We think that that is right for an agency which is the employer of the staff, and that its weekly quotation for the service would have to cover the breaks that are required by law. But no council is in a position to require an agency to contract on the terms that it would insist on including for itself, if it was doing the commissioning, when the agency was dealing with other purchasers, such as private or direct payment clients, who do not enjoy the same commercial power as the authority.

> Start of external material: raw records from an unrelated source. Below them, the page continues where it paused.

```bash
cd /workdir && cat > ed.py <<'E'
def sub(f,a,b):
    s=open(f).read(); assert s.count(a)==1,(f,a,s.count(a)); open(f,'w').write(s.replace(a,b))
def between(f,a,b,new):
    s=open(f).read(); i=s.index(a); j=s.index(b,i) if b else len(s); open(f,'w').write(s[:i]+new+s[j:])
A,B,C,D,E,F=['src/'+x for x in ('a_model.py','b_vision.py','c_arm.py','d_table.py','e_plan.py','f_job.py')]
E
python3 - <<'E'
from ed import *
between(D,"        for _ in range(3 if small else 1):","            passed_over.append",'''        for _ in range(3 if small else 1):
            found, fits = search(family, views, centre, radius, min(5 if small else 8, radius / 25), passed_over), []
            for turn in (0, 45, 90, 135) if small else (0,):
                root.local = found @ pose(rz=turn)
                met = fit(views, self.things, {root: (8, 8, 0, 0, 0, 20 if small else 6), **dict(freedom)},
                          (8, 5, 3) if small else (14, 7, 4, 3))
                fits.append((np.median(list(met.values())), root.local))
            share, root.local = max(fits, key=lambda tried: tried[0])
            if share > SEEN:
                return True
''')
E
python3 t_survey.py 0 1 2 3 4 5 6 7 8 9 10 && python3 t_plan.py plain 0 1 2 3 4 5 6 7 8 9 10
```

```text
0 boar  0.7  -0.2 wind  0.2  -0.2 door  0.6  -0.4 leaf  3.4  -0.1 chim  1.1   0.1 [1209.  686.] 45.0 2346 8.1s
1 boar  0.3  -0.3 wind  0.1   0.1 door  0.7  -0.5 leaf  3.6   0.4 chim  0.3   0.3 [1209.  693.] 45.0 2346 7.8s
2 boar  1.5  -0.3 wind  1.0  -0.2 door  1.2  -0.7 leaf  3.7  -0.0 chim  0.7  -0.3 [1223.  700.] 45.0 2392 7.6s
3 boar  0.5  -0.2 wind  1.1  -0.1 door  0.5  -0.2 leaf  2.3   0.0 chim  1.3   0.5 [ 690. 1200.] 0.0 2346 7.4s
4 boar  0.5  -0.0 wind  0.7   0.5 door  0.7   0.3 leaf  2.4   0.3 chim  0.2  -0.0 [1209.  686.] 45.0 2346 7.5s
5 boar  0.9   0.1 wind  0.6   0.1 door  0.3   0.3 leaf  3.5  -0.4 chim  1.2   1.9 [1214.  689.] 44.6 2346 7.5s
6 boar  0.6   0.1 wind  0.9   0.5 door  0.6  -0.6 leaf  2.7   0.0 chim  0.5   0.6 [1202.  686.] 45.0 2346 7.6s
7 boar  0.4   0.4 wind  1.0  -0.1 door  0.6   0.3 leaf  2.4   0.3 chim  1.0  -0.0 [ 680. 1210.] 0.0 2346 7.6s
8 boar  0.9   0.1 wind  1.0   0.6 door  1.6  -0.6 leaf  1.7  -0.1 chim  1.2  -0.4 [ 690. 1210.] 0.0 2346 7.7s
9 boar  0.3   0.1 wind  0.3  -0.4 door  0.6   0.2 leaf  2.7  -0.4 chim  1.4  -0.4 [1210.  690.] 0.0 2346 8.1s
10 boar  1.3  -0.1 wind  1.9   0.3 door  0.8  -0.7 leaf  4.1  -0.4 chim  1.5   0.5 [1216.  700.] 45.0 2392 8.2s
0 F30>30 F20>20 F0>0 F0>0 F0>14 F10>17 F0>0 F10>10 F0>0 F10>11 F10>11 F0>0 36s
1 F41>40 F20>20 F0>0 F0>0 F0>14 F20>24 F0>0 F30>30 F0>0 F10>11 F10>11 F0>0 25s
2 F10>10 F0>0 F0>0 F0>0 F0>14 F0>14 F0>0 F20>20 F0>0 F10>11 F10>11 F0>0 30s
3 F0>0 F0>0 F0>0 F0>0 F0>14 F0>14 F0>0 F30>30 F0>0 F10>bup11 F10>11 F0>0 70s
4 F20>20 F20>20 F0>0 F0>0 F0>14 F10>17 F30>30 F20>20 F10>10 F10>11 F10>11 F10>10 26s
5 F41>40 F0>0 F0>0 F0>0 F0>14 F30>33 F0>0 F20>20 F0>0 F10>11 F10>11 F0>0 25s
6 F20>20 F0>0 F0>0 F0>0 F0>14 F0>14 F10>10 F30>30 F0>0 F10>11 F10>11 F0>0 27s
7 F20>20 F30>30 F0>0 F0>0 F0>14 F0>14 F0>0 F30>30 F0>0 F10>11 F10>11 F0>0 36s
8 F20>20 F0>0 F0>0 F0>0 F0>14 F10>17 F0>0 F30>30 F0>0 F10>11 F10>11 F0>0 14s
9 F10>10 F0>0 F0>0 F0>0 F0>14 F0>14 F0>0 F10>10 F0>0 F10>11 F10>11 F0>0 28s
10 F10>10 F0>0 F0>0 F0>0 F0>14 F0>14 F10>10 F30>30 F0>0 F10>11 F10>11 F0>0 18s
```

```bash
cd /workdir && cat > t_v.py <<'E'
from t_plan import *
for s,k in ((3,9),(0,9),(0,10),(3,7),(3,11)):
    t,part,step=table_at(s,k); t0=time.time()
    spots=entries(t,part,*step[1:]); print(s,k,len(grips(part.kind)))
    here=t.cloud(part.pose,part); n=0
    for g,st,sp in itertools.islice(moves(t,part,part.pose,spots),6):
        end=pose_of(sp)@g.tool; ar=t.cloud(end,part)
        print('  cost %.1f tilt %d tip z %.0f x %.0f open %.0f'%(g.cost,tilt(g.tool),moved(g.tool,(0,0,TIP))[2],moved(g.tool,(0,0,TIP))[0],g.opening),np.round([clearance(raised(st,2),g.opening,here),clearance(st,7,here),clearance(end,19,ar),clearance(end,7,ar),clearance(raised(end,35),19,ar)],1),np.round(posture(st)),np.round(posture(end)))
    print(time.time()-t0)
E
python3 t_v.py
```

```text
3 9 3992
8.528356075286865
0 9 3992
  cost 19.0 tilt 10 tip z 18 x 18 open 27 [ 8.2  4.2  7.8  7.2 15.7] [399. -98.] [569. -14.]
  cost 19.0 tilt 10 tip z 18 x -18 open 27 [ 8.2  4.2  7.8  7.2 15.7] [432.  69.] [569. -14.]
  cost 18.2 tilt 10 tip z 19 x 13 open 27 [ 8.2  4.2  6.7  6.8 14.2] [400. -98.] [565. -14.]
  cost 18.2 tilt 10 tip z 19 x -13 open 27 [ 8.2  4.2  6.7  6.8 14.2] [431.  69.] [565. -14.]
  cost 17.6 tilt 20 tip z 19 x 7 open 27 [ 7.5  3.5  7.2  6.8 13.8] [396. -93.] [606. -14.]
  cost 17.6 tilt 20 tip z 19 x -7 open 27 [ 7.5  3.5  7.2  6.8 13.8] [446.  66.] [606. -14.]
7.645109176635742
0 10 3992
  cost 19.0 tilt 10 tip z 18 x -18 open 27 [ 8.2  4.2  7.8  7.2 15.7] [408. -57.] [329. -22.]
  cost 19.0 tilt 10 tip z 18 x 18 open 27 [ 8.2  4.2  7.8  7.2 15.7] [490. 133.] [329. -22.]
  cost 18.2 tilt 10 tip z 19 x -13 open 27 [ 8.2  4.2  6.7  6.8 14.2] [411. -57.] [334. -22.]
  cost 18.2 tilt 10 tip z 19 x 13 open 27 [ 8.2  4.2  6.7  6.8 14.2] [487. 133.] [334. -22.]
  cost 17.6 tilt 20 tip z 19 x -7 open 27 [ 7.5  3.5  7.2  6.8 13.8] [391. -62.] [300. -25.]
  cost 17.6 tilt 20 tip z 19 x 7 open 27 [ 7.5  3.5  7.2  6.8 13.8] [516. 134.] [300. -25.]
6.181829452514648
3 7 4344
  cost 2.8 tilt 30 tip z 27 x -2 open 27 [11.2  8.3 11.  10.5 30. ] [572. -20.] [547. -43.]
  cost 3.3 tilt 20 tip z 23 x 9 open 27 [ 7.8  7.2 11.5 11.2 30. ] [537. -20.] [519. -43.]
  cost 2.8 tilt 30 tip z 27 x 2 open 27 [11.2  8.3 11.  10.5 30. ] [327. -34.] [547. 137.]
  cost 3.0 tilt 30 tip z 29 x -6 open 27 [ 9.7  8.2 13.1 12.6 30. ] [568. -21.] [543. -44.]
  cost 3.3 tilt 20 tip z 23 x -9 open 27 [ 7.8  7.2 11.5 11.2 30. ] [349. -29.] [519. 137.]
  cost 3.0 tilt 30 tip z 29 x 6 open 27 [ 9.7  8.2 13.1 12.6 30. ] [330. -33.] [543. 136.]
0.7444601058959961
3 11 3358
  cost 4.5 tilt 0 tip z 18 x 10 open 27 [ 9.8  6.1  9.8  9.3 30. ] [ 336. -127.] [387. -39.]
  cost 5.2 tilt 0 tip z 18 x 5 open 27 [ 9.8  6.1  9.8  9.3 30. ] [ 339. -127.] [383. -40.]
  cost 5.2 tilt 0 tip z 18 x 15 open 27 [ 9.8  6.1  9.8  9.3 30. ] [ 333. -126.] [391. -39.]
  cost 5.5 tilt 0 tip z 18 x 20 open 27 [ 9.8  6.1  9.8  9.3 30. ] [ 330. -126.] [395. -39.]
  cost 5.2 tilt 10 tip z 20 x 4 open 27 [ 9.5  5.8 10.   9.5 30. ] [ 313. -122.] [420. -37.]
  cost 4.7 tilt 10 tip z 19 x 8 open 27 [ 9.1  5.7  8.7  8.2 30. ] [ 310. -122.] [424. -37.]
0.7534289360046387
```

As in this case, such a purchaser may not need a carer’s break to be covered, if the client is going to day care, as had previously been the position for Mrs Y. A person who was given a direct payment to employ a PA directly would of course need to pay for the carer’s break to be covered separately and would therefore need the funding in the direct payment. If a person employs a worker directly, they often have to pay a commission, weekly, too, and there is no reason that a council could possibly use to justify not taking account of that fact when allocating budget.
Wants or needs
We note that there was a suggestion that anything over the ‘standard’ rate would have be paid for through a top-up, as if it were a want, and not a need. Businesses that provide direct payment purchasers with special services, such as continuity guarantees, flexibility with banking unwanted hours, fees remissions if one is hospitalised or on holiday, or care during antisocial hours – things that cannot be said to be part of ‘quality’ services (whatever the statutory guidance might mean by that) – may well be seen to be triggering top-ups, but this was not one of those cases.
The point is that the fees rate evidence pointed in one direction only in this case – Havering thought it could put blinkers on, against real world facts, and simply tell its clients to manage within a standard rate, effectively, making the clients deliver the savings sought, by hook or by crook.
The ombudsman’s recommendation that Mrs Y be reimbursed for the loss she suffered for having to cover the shortfall in funding from her own resources is pure gold, too, for advocates and advisers. It is leverage which may actually deter councils from trying to get away with practices and thinking that are self-evidently in breach of the Care Act (whether in breach of its due process or of its substantive requirements).
The risk of having to disgorge the savings it thought it had been able to make may quell enthusiasm for managerial innovations such as deliberate system go-slows to put off the point of having to fund anything – this happened in the 1990s, after the first wave of judicial reviews got underway after the 1997 Gloucestershire case. The Court of Appeal’s decision in CP v NE Lincolnshire provides the formal legal underpinning for this financial focus by the ombudsman, and it has been a very long time coming.
Why watchdog should go further on illegality
We think that the ombudsman is fast becoming a viable alternative to a tribunal or the Administrative Court, given the amount of illegality that it is now dealing with, under the guise of ‘fault’ and remedies for ‘injustice’.
Our only wish is that the reports could be a little less coy about it and name and shame councils specifically for acting unlawfully, irrationally, in terms of the evidence available to them, in breach of statutory duty, in breach of the rules of procedural fairness, for ignoring the statutory guidance without good reason, for fettering their discretion and for ignoring human rights (when that is appropriate criticism), instead of just saying that the council’s staff were at fault!
Belinda Schwehr is chief executive of legal advice charity CASCAIDr (www.CASCAIDr.org.uk) and owner of consultancy Care and Health Law. She has been a barrister, solicitor advocate, presenter, writer and university law lecturer.